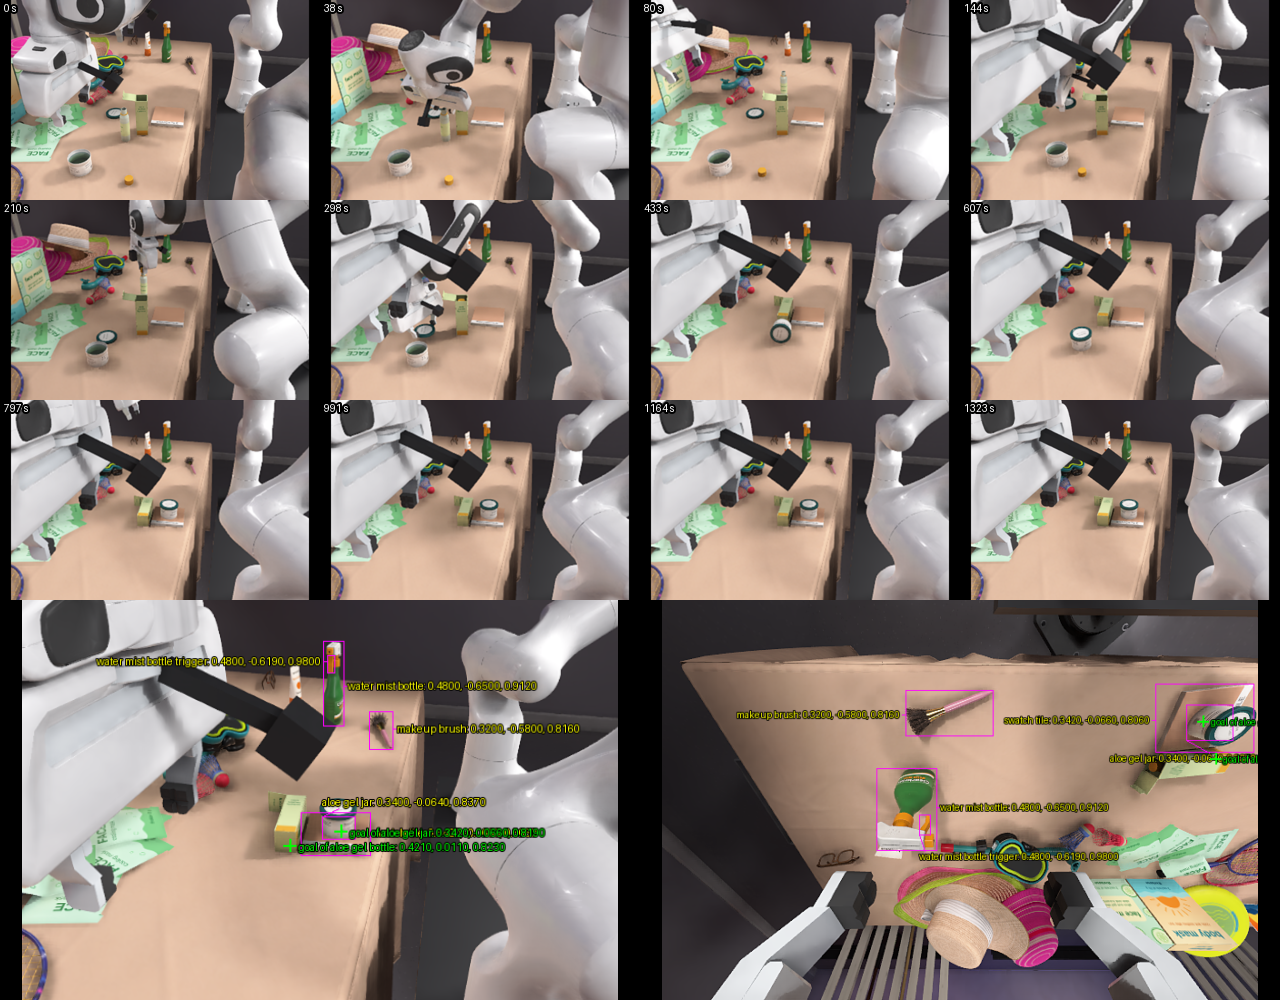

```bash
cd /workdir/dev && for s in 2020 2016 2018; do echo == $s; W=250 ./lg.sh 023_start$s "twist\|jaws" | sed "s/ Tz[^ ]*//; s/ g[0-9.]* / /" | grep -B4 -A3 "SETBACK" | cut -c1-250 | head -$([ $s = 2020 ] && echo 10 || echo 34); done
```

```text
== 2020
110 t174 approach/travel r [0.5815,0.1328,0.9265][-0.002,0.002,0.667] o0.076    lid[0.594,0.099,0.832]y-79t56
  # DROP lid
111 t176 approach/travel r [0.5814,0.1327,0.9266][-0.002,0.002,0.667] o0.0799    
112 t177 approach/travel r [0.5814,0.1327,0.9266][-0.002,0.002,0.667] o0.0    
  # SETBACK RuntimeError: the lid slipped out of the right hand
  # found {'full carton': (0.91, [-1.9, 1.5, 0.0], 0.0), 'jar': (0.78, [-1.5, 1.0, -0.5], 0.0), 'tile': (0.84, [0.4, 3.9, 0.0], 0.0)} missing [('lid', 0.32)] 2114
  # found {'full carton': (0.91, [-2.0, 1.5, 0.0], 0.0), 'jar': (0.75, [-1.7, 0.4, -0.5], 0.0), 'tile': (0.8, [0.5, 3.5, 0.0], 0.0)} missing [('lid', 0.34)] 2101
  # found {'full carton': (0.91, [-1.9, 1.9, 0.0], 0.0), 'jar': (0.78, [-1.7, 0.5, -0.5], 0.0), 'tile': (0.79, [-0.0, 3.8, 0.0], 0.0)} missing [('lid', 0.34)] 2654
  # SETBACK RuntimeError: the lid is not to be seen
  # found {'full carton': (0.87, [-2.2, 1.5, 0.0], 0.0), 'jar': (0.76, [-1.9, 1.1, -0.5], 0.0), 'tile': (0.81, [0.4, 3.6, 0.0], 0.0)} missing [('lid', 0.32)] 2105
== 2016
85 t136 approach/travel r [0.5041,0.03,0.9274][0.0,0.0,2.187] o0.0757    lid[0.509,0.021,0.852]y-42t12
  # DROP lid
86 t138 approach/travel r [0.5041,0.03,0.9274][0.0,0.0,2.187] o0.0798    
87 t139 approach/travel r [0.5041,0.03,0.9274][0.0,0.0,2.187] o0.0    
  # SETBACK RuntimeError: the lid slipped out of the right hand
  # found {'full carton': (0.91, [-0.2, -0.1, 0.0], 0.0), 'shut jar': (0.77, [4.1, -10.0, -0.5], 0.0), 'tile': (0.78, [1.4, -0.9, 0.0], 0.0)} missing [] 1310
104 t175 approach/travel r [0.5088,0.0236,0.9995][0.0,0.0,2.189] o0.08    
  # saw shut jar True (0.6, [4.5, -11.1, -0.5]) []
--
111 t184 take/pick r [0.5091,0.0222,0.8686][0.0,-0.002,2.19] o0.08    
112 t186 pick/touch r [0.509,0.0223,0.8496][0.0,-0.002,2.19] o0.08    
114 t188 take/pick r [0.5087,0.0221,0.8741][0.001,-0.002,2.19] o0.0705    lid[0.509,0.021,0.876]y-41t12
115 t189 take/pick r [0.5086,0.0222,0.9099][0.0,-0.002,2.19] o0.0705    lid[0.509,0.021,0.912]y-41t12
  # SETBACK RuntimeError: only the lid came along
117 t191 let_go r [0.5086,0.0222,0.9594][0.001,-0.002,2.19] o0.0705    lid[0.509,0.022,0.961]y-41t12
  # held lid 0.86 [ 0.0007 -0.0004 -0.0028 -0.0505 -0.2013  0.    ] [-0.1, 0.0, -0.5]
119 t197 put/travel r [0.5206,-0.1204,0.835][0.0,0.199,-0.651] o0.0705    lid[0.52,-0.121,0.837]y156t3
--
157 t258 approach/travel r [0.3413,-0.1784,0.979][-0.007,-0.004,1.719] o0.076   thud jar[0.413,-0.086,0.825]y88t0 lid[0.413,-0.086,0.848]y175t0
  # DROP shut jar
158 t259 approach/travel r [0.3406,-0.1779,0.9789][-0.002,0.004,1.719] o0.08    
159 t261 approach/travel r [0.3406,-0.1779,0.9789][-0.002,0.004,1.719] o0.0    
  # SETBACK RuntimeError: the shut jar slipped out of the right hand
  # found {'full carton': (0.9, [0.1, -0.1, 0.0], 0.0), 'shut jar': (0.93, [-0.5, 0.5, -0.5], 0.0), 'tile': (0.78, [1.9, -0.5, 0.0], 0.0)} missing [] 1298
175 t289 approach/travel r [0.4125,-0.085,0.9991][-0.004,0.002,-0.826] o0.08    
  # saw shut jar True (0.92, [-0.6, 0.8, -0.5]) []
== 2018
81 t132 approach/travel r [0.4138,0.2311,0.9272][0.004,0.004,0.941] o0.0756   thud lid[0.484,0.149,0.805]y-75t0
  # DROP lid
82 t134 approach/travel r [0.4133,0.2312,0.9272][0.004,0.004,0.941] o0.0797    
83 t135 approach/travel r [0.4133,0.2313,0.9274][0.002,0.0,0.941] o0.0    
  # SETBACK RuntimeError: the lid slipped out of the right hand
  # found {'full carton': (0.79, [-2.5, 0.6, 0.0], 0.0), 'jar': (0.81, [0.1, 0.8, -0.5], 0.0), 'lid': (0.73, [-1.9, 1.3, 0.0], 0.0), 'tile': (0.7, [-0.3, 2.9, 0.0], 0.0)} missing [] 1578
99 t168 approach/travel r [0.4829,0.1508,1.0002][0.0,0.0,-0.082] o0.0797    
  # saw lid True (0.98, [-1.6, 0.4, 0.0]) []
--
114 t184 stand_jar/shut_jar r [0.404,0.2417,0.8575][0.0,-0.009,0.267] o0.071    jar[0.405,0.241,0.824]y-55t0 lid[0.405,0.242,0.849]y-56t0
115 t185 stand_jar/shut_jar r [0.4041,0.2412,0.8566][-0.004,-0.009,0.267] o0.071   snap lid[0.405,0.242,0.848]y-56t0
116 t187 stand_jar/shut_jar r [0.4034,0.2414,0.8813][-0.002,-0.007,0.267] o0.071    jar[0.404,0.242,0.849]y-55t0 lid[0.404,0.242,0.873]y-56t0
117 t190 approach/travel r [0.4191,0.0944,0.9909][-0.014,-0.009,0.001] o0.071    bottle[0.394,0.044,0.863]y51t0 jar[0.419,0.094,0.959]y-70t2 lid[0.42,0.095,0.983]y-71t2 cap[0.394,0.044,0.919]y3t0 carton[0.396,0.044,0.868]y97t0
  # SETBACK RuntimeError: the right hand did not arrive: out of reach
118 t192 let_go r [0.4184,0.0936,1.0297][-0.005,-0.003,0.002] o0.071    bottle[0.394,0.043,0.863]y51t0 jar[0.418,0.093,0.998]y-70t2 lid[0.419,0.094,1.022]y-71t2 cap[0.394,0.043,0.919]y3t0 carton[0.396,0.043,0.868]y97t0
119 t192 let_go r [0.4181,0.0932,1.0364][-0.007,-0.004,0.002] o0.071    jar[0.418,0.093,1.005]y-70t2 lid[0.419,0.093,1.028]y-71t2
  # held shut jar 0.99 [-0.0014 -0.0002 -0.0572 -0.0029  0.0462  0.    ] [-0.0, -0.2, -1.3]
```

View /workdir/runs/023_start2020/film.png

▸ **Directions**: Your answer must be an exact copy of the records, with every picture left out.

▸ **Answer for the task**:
```bash
cd /workdir/dev && for s in 2020 2016 2018; do echo == $s; W=250 ./lg.sh 023_start$s "twist\|jaws" | sed "s/ Tz[^ ]*//; s/ g[0-9.]* / /" | grep -B4 -A3 "SETBACK" | cut -c1-250 | head -$([ $s = 2020 ] && echo 10 || echo 34); done
```

```text
== 2020
110 t174 approach/travel r [0.5815,0.1328,0.9265][-0.002,0.002,0.667] o0.076    lid[0.594,0.099,0.832]y-79t56
  # DROP lid
111 t176 approach/travel r [0.5814,0.1327,0.9266][-0.002,0.002,0.667] o0.0799    
112 t177 approach/travel r [0.5814,0.1327,0.9266][-0.002,0.002,0.667] o0.0    
  # SETBACK RuntimeError: the lid slipped out of the right hand
  # found {'full carton': (0.91, [-1.9, 1.5, 0.0], 0.0), 'jar': (0.78, [-1.5, 1.0, -0.5], 0.0), 'tile': (0.84, [0.4, 3.9, 0.0], 0.0)} missing [('lid', 0.32)] 2114
  # found {'full carton': (0.91, [-2.0, 1.5, 0.0], 0.0), 'jar': (0.75, [-1.7, 0.4, -0.5], 0.0), 'tile': (0.8, [0.5, 3.5, 0.0], 0.0)} missing [('lid', 0.34)] 2101
  # found {'full carton': (0.91, [-1.9, 1.9, 0.0], 0.0), 'jar': (0.78, [-1.7, 0.5, -0.5], 0.0), 'tile': (0.79, [-0.0, 3.8, 0.0], 0.0)} missing [('lid', 0.34)] 2654
  # SETBACK RuntimeError: the lid is not to be seen
  # found {'full carton': (0.87, [-2.2, 1.5, 0.0], 0.0), 'jar': (0.76, [-1.9, 1.1, -0.5], 0.0), 'tile': (0.81, [0.4, 3.6, 0.0], 0.0)} missing [('lid', 0.32)] 2105
== 2016
85 t136 approach/travel r [0.5041,0.03,0.9274][0.0,0.0,2.187] o0.0757    lid[0.509,0.021,0.852]y-42t12
  # DROP lid
86 t138 approach/travel r [0.5041,0.03,0.9274][0.0,0.0,2.187] o0.0798    
87 t139 approach/travel r [0.5041,0.03,0.9274][0.0,0.0,2.187] o0.0    
  # SETBACK RuntimeError: the lid slipped out of the right hand
  # found {'full carton': (0.91, [-0.2, -0.1, 0.0], 0.0), 'shut jar': (0.77, [4.1, -10.0, -0.5], 0.0), 'tile': (0.78, [1.4, -0.9, 0.0], 0.0)} missing [] 1310
104 t175 approach/travel r [0.5088,0.0236,0.9995][0.0,0.0,2.189] o0.08    
  # saw shut jar True (0.6, [4.5, -11.1, -0.5]) []
--
111 t184 take/pick r [0.5091,0.0222,0.8686][0.0,-0.002,2.19] o0.08    
112 t186 pick/touch r [0.509,0.0223,0.8496][0.0,-0.002,2.19] o0.08    
114 t188 take/pick r [0.5087,0.0221,0.8741][0.001,-0.002,2.19] o0.0705    lid[0.509,0.021,0.876]y-41t12
115 t189 take/pick r [0.5086,0.0222,0.9099][0.0,-0.002,2.19] o0.0705    lid[0.509,0.021,0.912]y-41t12
  # SETBACK RuntimeError: only the lid came along
117 t191 let_go r [0.5086,0.0222,0.9594][0.001,-0.002,2.19] o0.0705    lid[0.509,0.022,0.961]y-41t12
  # held lid 0.86 [ 0.0007 -0.0004 -0.0028 -0.0505 -0.2013  0.    ] [-0.1, 0.0, -0.5]
119 t197 put/travel r [0.5206,-0.1204,0.835][0.0,0.199,-0.651] o0.0705    lid[0.52,-0.121,0.837]y156t3
--
157 t258 approach/travel r [0.3413,-0.1784,0.979][-0.007,-0.004,1.719] o0.076   thud jar[0.413,-0.086,0.825]y88t0 lid[0.413,-0.086,0.848]y175t0
  # DROP shut jar
158 t259 approach/travel r [0.3406,-0.1779,0.9789][-0.002,0.004,1.719] o0.08    
159 t261 approach/travel r [0.3406,-0.1779,0.9789][-0.002,0.004,1.719] o0.0    
  # SETBACK RuntimeError: the shut jar slipped out of the right hand
  # found {'full carton': (0.9, [0.1, -0.1, 0.0], 0.0), 'shut jar': (0.93, [-0.5, 0.5, -0.5], 0.0), 'tile': (0.78, [1.9, -0.5, 0.0], 0.0)} missing [] 1298
175 t289 approach/travel r [0.4125,-0.085,0.9991][-0.004,0.002,-0.826] o0.08    
  # saw shut jar True (0.92, [-0.6, 0.8, -0.5]) []
== 2018
81 t132 approach/travel r [0.4138,0.2311,0.9272][0.004,0.004,0.941] o0.0756   thud lid[0.484,0.149,0.805]y-75t0
  # DROP lid
82 t134 approach/travel r [0.4133,0.2312,0.9272][0.004,0.004,0.941] o0.0797    
83 t135 approach/travel r [0.4133,0.2313,0.9274][0.002,0.0,0.941] o0.0    
  # SETBACK RuntimeError: the lid slipped out of the right hand
  # found {'full carton': (0.79, [-2.5, 0.6, 0.0], 0.0), 'jar': (0.81, [0.1, 0.8, -0.5], 0.0), 'lid': (0.73, [-1.9, 1.3, 0.0], 0.0), 'tile': (0.7, [-0.3, 2.9, 0.0], 0.0)} missing [] 1578
99 t168 approach/travel r [0.4829,0.1508,1.0002][0.0,0.0,-0.082] o0.0797    
  # saw lid True (0.98, [-1.6, 0.4, 0.0]) []
--
114 t184 stand_jar/shut_jar r [0.404,0.2417,0.8575][0.0,-0.009,0.267] o0.071    jar[0.405,0.241,0.824]y-55t0 lid[0.405,0.242,0.849]y-56t0
115 t185 stand_jar/shut_jar r [0.4041,0.2412,0.8566][-0.004,-0.009,0.267] o0.071   snap lid[0.405,0.242,0.848]y-56t0
116 t187 stand_jar/shut_jar r [0.4034,0.2414,0.8813][-0.002,-0.007,0.267] o0.071    jar[0.404,0.242,0.849]y-55t0 lid[0.404,0.242,0.873]y-56t0
117 t190 approach/travel r [0.4191,0.0944,0.9909][-0.014,-0.009,0.001] o0.071    bottle[0.394,0.044,0.863]y51t0 jar[0.419,0.094,0.959]y-70t2 lid[0.42,0.095,0.983]y-71t2 cap[0.394,0.044,0.919]y3t0 carton[0.396,0.044,0.868]y97t0
  # SETBACK RuntimeError: the right hand did not arrive: out of reach
118 t192 let_go r [0.4184,0.0936,1.0297][-0.005,-0.003,0.002] o0.071    bottle[0.394,0.043,0.863]y51t0 jar[0.418,0.093,0.998]y-70t2 lid[0.419,0.094,1.022]y-71t2 cap[0.394,0.043,0.919]y3t0 carton[0.396,0.043,0.868]y97t0
119 t192 let_go r [0.4181,0.0932,1.0364][-0.007,-0.004,0.002] o0.071    jar[0.418,0.093,1.005]y-70t2 lid[0.419,0.093,1.028]y-71t2
  # held shut jar 0.99 [-0.0014 -0.0002 -0.0572 -0.0029  0.0462  0.    ] [-0.0, -0.2, -1.3]
```

View /workdir/runs/023_start2020/film.png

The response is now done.